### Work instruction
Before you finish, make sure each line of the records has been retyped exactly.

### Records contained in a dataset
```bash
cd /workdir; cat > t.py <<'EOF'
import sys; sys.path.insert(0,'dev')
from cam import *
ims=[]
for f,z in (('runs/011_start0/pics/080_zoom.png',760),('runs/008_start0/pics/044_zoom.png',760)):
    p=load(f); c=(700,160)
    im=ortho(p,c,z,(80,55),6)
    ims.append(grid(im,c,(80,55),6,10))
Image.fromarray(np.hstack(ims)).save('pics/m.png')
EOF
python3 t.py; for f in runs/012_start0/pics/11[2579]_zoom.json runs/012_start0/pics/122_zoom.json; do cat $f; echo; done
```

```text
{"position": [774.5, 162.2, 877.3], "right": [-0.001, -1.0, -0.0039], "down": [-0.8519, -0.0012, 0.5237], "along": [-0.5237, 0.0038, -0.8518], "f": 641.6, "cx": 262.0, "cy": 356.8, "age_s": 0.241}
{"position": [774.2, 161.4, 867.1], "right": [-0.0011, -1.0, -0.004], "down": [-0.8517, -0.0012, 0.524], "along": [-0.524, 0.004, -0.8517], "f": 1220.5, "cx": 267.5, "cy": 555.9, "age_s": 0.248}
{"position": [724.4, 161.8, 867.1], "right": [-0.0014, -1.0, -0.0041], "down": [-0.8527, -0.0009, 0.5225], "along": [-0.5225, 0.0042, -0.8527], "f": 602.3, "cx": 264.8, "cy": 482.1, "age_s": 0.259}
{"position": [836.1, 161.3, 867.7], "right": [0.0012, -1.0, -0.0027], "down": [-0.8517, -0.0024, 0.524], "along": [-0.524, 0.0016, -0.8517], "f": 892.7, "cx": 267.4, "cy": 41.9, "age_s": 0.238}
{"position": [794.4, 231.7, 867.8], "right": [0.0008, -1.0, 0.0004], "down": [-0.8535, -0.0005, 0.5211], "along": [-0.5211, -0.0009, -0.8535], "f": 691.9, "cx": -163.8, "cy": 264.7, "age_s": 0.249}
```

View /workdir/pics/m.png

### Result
```bash
cd /workdir; cat > t.py <<'EOF'
import sys; sys.path.insert(0,'dev')
from cam import *
ims=[]
for f,z in (('runs/011_start0/pics/080_zoom.png',760),('runs/008_start0/pics/044_zoom.png',760)):
    p=load(f); c=(700,160)
    im=ortho(p,c,z,(80,55),6)
    ims.append(grid(im,c,(80,55),6,10))
Image.fromarray(np.hstack(ims)).save('pics/m.png')
EOF
python3 t.py; for f in runs/012_start0/pics/11[2579]_zoom.json runs/012_start0/pics/122_zoom.json; do cat $f; echo; done
```

```text
{"position": [774.5, 162.2, 877.3], "right": [-0.001, -1.0, -0.0039], "down": [-0.8519, -0.0012, 0.5237], "along": [-0.5237, 0.0038, -0.8518], "f": 641.6, "cx": 262.0, "cy": 356.8, "age_s": 0.241}
{"position": [774.2, 161.4, 867.1], "right": [-0.0011, -1.0, -0.004], "down": [-0.8517, -0.0012, 0.524], "along": [-0.524, 0.004, -0.8517], "f": 1220.5, "cx": 267.5, "cy": 555.9, "age_s": 0.248}
{"position": [724.4, 161.8, 867.1], "right": [-0.0014, -1.0, -0.0041], "down": [-0.8527, -0.0009, 0.5225], "along": [-0.5225, 0.0042, -0.8527], "f": 602.3, "cx": 264.8, "cy": 482.1, "age_s": 0.259}
{"position": [836.1, 161.3, 867.7], "right": [0.0012, -1.0, -0.0027], "down": [-0.8517, -0.0024, 0.524], "along": [-0.524, 0.0016, -0.8517], "f": 892.7, "cx": 267.4, "cy": 41.9, "age_s": 0.238}
{"position": [794.4, 231.7, 867.8], "right": [0.0008, -1.0, 0.0004], "down": [-0.8535, -0.0005, 0.5211], "along": [-0.5211, -0.0009, -0.8535], "f": 691.9, "cx": -163.8, "cy": 264.7, "age_s": 0.249}
```

View /workdir/pics/m.png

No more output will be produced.